Rome, le 19 mars 2021

en la solennité de saint Joseph           

NOTES     

[1]  Cf. le livre d’Elisabeth DE BAUDOUIN: Thérèse et François (Paris, 2019, éd. Salvator, avec une Introduction de Guzman Carriquiry Lecour et une Postface du Cardinal Marc Ouellet).

[2] Vie, ch 32, n. 11.

[3] Cf. Fonti Francescane, n. 110s.

[4] Histoire d’une âme (Manuscrit C, 34r).

[5]  Lettre du 24 février 1897 (LT 220).

[6] Manuscrit A, 2rv.

 [7]  Adversus Haereses III/22/4; Lumen Gentium, n. 56.

 [8] C’est ainsi que Thérèse contemple Marie dans sa dernière poésie intitulée Pourquoi je t’aime, ô Marie!:  « Je sais qu’à Nazareth, Mère pleine de grâces / Tu vis très pauvrement, ne voulant rien de plus / Point de ravissements, de miracles, d’extases / N’embellissent ta vie, ô Reine des Elus !…./ Le nombre des petits est bien grand sur la terre / Ils peuvent sans trembler vers toi lever les yeux / C’est par la voie commune, incomparable Mère / Qu’il te plaît de marcher pour les guider aux Cieux » (PN 54, str 17).

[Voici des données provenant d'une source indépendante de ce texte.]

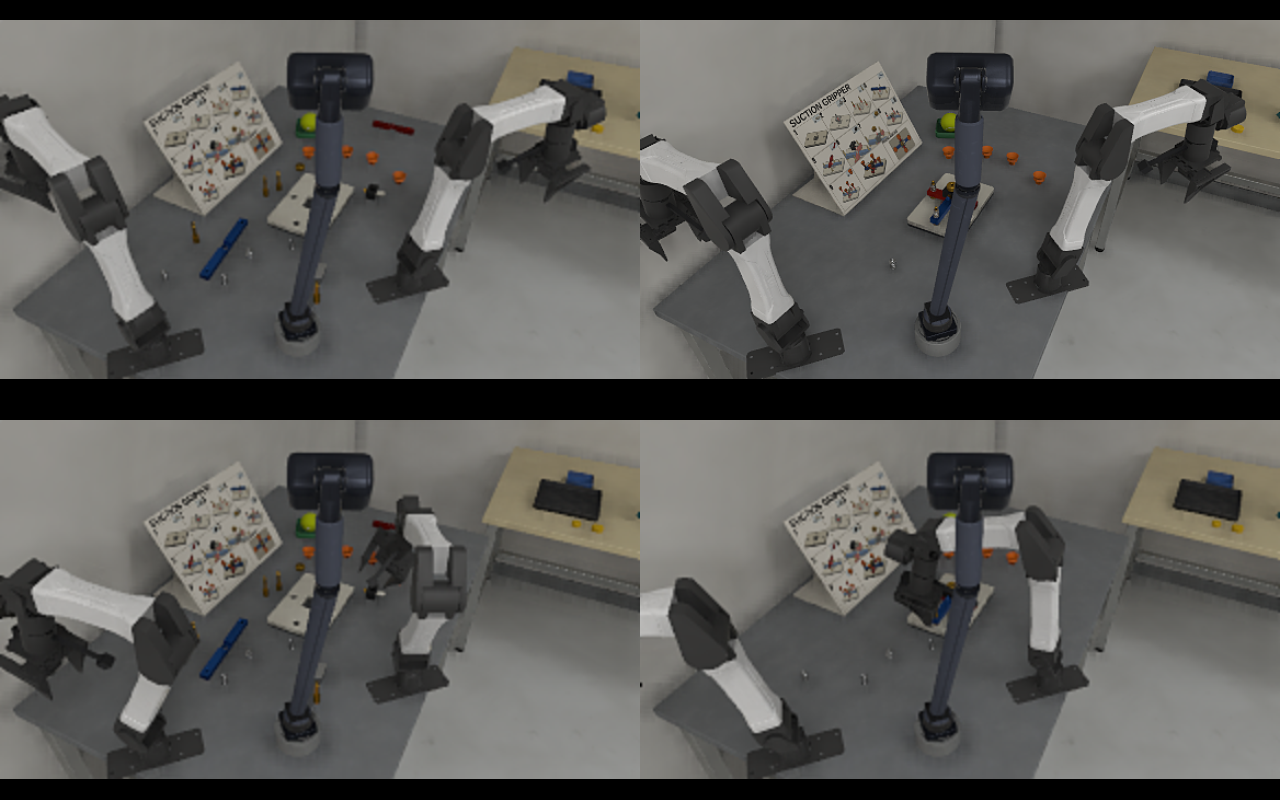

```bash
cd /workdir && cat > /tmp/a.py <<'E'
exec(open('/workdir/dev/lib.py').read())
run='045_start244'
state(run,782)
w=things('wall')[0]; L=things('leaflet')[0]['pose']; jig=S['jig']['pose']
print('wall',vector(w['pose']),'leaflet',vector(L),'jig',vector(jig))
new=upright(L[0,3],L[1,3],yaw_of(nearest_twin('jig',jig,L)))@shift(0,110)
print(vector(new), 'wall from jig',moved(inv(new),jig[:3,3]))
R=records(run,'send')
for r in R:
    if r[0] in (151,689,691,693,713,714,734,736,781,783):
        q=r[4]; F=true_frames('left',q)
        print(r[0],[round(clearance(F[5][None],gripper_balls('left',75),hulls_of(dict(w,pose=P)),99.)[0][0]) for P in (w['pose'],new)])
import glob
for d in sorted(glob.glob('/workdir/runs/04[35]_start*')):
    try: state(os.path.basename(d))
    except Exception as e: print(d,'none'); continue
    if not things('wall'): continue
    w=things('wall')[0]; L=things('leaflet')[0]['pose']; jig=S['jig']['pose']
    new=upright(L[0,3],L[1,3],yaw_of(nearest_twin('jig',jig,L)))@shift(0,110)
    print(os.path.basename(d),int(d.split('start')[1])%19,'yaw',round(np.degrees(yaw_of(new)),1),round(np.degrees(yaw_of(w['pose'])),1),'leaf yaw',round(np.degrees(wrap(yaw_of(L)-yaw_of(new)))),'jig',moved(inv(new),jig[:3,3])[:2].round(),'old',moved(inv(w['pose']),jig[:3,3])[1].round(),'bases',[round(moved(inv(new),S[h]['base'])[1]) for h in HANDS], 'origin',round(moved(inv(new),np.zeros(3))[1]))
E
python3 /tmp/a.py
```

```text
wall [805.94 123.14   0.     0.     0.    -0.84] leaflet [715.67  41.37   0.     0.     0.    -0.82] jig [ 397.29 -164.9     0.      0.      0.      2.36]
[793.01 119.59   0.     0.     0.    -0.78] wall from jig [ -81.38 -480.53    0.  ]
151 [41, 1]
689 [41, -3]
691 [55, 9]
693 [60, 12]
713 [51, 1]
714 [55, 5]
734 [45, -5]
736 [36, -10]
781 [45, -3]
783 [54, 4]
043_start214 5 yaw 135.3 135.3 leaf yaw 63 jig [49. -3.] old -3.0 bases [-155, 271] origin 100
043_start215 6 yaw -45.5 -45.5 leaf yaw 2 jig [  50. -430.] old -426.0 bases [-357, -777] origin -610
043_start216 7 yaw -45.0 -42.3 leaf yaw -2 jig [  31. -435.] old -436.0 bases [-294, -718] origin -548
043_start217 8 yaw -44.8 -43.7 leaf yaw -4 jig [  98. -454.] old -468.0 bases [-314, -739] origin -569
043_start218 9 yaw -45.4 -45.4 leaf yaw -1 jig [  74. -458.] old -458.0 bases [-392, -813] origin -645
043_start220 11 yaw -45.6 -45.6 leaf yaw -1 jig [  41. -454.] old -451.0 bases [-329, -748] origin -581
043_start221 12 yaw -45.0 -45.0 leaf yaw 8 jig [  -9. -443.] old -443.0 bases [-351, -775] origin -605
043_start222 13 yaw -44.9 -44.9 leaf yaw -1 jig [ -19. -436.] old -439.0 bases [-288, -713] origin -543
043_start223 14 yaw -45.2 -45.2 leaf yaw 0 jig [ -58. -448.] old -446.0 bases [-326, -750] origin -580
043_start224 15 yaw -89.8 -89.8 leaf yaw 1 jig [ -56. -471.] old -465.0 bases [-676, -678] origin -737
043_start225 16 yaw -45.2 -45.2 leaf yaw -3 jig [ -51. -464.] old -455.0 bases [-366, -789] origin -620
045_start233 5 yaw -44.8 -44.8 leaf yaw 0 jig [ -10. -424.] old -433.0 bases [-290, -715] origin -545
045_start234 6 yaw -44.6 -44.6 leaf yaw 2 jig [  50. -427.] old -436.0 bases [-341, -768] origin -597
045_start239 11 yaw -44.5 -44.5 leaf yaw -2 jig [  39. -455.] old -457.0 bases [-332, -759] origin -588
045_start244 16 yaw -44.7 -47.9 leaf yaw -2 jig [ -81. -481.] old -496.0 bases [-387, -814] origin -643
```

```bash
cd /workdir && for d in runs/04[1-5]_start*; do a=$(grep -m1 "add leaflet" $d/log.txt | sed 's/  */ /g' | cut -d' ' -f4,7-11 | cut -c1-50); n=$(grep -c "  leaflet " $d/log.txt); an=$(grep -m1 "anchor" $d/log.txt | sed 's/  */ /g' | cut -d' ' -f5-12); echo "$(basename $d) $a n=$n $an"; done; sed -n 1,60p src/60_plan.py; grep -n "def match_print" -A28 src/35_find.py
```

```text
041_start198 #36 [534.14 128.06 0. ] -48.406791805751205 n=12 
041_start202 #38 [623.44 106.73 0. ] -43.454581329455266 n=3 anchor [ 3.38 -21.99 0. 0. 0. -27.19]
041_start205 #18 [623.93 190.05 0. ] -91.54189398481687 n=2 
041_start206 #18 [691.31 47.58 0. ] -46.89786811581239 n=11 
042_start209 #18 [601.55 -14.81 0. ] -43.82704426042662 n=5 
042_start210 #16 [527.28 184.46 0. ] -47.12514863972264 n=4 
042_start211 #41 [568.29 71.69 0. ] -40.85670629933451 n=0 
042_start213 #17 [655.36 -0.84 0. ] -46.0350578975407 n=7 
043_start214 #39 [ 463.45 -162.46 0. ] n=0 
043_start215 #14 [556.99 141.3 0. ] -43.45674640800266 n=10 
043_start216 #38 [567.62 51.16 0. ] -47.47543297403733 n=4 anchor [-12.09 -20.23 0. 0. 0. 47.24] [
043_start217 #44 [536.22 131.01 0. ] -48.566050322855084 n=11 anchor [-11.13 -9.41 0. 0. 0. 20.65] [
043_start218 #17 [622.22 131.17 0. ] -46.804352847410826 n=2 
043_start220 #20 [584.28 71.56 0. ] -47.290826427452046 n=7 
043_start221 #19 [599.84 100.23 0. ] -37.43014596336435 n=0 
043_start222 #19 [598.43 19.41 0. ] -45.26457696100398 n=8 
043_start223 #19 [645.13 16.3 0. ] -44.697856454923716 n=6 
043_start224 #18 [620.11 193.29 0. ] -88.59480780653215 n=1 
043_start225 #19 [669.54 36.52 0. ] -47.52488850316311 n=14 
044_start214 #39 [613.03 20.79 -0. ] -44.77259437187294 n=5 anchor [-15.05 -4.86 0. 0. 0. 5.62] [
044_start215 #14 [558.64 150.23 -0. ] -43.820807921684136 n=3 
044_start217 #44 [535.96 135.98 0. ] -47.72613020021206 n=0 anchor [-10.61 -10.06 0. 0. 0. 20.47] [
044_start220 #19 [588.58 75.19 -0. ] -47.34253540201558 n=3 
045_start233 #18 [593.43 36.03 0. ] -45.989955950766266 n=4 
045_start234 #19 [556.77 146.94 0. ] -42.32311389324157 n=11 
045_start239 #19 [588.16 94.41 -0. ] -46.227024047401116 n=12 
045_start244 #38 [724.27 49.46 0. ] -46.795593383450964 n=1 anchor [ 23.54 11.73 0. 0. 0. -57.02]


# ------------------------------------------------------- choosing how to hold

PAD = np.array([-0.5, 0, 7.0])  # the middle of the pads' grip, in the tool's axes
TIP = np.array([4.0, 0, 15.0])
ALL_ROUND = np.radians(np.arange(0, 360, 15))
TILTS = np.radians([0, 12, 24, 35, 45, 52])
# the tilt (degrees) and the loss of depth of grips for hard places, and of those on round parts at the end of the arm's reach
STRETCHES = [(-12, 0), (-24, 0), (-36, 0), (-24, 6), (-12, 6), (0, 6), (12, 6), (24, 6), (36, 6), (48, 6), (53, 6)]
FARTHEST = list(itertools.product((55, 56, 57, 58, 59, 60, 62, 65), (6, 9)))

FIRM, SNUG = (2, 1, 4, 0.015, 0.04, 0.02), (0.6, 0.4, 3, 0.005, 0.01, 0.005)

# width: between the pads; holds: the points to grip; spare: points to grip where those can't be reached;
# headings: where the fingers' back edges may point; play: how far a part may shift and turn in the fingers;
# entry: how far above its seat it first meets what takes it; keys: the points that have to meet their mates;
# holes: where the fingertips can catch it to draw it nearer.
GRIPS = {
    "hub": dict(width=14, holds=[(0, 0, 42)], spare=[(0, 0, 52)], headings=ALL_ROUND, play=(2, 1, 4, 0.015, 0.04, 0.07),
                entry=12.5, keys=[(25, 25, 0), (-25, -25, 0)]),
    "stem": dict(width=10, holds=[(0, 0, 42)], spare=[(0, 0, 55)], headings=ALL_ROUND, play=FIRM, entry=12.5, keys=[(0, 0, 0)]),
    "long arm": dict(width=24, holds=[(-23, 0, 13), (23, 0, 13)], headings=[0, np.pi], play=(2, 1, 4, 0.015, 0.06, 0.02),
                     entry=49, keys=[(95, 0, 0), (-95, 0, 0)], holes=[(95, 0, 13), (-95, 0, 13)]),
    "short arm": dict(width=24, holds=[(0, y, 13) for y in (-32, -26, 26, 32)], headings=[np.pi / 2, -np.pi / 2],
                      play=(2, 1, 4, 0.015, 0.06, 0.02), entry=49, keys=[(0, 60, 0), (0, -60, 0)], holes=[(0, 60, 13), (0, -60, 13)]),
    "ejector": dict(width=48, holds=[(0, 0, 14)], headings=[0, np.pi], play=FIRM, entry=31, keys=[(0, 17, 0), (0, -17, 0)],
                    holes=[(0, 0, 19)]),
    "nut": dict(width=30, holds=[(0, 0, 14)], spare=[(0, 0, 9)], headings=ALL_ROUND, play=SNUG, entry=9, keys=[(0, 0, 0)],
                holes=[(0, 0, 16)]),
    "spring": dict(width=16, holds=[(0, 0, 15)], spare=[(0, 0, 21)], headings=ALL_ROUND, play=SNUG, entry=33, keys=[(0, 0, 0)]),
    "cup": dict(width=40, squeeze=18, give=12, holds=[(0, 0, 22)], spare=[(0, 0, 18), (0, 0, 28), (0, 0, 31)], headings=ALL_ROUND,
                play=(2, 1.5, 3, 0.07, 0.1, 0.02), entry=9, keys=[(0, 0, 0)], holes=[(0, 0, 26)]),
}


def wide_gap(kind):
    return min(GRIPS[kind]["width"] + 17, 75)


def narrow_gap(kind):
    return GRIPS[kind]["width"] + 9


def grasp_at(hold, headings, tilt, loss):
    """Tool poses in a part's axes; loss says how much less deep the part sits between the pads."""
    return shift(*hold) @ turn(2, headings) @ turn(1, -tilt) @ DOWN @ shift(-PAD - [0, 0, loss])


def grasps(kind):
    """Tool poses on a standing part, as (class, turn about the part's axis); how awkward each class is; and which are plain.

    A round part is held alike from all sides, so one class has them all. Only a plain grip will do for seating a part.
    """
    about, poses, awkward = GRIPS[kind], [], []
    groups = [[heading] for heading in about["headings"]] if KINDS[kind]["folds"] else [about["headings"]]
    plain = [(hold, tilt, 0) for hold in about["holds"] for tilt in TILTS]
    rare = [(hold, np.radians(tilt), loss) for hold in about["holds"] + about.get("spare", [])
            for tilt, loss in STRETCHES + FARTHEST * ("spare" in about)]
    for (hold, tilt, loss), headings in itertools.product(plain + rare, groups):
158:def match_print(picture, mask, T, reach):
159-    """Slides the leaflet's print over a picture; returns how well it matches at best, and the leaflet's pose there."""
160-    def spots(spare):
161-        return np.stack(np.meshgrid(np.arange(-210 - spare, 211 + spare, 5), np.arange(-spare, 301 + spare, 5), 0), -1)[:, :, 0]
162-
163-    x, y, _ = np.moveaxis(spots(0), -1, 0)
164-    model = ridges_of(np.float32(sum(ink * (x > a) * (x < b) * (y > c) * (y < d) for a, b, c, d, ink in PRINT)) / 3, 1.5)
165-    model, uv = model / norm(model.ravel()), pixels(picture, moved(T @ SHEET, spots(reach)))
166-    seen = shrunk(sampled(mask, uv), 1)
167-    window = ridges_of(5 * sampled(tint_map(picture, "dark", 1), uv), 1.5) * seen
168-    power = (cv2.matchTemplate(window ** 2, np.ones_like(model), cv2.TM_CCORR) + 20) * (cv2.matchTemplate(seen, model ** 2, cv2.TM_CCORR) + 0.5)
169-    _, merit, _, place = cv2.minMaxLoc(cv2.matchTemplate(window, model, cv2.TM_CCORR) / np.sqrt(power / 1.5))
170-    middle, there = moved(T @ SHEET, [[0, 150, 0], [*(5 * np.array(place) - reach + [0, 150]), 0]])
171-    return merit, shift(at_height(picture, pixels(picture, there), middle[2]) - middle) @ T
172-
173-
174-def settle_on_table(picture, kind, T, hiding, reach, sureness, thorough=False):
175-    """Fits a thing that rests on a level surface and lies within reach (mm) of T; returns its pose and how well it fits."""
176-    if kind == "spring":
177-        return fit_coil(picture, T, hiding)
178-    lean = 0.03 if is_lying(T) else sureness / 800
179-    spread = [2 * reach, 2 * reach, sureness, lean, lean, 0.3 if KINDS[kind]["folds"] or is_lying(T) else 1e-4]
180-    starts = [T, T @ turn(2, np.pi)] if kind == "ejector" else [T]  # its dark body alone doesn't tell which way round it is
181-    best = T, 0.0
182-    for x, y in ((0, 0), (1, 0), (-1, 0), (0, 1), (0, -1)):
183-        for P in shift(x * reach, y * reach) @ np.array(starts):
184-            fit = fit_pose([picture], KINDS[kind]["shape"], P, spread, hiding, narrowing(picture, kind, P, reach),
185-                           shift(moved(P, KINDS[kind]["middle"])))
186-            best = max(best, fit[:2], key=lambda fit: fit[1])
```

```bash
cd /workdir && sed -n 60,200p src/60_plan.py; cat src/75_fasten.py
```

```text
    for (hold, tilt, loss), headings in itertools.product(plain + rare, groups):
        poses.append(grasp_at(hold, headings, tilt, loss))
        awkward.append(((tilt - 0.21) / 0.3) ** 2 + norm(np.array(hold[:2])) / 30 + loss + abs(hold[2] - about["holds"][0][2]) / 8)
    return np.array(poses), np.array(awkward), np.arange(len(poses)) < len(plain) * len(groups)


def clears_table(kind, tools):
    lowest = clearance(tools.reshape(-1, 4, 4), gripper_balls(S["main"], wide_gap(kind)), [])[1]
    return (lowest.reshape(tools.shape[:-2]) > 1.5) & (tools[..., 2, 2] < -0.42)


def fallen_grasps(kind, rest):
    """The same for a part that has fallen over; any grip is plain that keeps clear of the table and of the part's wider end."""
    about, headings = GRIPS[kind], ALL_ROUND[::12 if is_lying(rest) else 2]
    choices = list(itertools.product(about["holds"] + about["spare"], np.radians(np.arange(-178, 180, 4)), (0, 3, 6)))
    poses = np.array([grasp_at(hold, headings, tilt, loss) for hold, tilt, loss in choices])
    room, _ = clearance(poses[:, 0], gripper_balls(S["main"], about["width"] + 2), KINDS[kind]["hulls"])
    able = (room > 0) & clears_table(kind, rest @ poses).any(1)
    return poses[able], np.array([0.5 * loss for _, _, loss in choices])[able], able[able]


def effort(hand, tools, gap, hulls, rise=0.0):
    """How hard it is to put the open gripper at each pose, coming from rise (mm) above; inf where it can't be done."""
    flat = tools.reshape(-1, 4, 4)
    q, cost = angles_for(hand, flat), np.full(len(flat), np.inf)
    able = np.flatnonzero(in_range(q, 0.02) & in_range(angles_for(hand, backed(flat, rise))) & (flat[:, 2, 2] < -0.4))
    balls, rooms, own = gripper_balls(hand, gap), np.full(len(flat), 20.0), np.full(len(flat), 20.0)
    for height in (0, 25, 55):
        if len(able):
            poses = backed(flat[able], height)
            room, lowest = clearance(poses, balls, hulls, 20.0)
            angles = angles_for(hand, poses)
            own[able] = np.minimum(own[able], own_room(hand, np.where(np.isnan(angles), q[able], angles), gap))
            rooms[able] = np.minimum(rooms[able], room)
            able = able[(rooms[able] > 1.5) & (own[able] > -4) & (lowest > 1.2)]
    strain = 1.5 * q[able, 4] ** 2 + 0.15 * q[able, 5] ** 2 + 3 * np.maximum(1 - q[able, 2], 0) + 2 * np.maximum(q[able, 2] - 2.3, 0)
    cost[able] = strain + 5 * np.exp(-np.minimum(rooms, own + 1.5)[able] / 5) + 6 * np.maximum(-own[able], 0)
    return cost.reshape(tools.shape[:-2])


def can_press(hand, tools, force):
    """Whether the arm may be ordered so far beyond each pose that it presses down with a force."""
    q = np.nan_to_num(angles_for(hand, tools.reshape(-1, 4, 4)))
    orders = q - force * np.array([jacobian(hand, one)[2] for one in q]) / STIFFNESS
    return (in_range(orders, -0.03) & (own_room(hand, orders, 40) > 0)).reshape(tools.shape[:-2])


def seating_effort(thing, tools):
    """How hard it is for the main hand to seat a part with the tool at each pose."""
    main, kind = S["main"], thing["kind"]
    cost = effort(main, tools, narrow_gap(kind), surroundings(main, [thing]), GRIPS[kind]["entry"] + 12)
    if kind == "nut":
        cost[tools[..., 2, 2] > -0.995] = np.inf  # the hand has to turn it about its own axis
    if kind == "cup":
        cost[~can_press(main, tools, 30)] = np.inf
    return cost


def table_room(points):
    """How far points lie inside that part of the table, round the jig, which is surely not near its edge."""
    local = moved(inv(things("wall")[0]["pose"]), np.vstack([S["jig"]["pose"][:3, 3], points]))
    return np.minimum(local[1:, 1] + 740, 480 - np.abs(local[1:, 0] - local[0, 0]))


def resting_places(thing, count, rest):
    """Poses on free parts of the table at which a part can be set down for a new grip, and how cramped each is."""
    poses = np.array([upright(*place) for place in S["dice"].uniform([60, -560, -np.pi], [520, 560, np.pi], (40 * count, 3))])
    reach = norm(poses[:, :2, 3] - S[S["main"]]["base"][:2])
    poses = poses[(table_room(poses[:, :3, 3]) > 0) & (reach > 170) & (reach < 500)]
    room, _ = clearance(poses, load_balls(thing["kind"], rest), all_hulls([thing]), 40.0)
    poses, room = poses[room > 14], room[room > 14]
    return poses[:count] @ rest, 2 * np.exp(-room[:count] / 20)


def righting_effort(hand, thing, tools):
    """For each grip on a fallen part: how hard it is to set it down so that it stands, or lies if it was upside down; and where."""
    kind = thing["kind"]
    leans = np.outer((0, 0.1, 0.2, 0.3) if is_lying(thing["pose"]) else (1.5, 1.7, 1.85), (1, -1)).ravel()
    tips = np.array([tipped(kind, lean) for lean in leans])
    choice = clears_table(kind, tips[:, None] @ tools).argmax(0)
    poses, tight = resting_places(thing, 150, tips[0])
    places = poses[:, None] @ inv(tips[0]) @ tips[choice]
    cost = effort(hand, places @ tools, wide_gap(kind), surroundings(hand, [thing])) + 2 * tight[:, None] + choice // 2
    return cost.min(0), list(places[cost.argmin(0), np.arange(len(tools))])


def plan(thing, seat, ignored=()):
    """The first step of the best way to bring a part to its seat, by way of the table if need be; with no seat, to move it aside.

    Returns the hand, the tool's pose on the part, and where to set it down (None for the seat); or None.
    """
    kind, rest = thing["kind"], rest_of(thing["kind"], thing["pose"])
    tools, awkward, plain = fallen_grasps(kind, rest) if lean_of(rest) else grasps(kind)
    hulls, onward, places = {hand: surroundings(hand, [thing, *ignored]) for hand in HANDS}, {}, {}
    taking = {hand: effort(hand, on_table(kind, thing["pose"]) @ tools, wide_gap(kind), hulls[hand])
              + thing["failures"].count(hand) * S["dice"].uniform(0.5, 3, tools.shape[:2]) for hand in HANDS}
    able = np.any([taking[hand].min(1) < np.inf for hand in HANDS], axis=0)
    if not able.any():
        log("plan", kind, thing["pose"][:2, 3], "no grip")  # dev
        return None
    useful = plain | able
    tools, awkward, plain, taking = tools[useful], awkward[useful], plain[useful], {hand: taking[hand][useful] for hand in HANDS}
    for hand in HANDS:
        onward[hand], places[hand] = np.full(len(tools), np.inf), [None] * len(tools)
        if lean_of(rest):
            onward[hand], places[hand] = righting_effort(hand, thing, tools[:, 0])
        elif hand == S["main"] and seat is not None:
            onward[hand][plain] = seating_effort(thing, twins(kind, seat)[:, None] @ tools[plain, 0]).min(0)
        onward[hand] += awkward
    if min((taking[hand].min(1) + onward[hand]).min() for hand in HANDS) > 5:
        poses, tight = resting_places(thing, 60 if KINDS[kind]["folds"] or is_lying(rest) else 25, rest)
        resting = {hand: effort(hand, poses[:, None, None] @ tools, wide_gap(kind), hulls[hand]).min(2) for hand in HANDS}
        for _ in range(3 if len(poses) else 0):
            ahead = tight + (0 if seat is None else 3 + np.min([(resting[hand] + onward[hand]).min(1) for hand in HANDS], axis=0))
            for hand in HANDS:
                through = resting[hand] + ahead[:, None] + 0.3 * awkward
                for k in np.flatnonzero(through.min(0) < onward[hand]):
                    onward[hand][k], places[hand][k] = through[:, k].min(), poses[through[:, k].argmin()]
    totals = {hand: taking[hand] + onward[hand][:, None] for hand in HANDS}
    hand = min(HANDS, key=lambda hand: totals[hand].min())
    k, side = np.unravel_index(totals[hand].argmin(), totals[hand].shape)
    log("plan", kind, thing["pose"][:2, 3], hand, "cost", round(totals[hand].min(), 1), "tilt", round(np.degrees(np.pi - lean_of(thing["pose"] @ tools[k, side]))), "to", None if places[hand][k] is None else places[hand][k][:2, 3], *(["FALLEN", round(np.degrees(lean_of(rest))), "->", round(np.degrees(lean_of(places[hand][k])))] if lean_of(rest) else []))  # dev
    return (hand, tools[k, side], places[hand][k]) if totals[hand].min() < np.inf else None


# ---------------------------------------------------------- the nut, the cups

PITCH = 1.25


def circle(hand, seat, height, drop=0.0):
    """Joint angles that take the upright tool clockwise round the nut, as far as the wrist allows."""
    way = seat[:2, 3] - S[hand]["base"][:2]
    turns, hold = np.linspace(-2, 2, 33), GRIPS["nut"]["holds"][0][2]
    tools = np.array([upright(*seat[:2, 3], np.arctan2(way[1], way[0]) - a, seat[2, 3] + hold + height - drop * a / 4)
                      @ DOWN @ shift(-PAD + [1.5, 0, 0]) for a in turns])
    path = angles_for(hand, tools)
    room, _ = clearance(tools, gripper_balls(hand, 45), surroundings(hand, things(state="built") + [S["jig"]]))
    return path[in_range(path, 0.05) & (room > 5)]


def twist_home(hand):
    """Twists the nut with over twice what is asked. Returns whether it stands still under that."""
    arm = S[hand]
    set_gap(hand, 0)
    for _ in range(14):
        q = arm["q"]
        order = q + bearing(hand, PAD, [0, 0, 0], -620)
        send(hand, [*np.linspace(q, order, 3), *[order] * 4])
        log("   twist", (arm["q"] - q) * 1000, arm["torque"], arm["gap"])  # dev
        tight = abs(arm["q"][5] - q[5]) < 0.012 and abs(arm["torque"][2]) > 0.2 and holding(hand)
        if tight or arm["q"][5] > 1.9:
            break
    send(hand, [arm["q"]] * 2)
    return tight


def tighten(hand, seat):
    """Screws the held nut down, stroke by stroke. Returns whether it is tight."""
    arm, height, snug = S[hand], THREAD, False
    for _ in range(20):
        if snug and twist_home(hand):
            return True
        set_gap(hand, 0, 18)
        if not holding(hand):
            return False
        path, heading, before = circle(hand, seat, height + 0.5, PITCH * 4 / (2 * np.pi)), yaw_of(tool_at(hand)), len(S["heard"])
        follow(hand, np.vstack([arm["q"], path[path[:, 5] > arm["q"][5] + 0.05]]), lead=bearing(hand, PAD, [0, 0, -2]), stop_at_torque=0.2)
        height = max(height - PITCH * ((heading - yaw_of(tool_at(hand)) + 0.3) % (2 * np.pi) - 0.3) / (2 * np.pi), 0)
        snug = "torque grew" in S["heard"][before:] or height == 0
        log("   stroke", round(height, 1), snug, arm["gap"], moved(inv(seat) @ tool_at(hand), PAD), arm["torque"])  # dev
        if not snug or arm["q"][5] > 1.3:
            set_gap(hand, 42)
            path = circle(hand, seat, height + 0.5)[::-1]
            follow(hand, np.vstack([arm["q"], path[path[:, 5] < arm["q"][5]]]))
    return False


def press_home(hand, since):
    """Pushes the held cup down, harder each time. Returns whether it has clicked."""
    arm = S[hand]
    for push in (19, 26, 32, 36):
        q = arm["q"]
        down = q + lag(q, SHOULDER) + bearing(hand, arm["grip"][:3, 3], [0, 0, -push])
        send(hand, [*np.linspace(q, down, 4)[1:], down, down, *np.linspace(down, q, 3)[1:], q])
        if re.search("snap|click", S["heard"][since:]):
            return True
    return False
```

[9]  Cf Mulieris Dignitatem, n. 27.

[10] Benoît XVI a prononcé ce discours juste après ma dernière méditation sur « Saint Joseph Redemptoris Custos, Époux de Marie et Patron de l’Église ». Toutes les méditations ont été publiées en traduction française dans le volume intitulé: La Lumière du Christ dans le Coeur de l’Église (Paris, 2011, ed Parole et Silence).

[11] Pourquoi je t’aime, ô Marie! (str 22). Dans son grand livre Je veux voir Dieu, le bienheureux Marie-Eugène de l’Enfant-Jésus ocd souligne l’importance de ce total don de soi comme clef de la vie mystique. C’est un livre très apprécié par le Pape François, au point qu’il a voulu l’offrir aux membres du Curie Romaine au moment des voeux de Noël, le 21 décembre 2017.

[12] Saint Jean-Paul II a développé cela dans un de ses plus beaux écrits spirituels qui est sa Méditation sur le « Don désintéressé »  du 8 février 1994.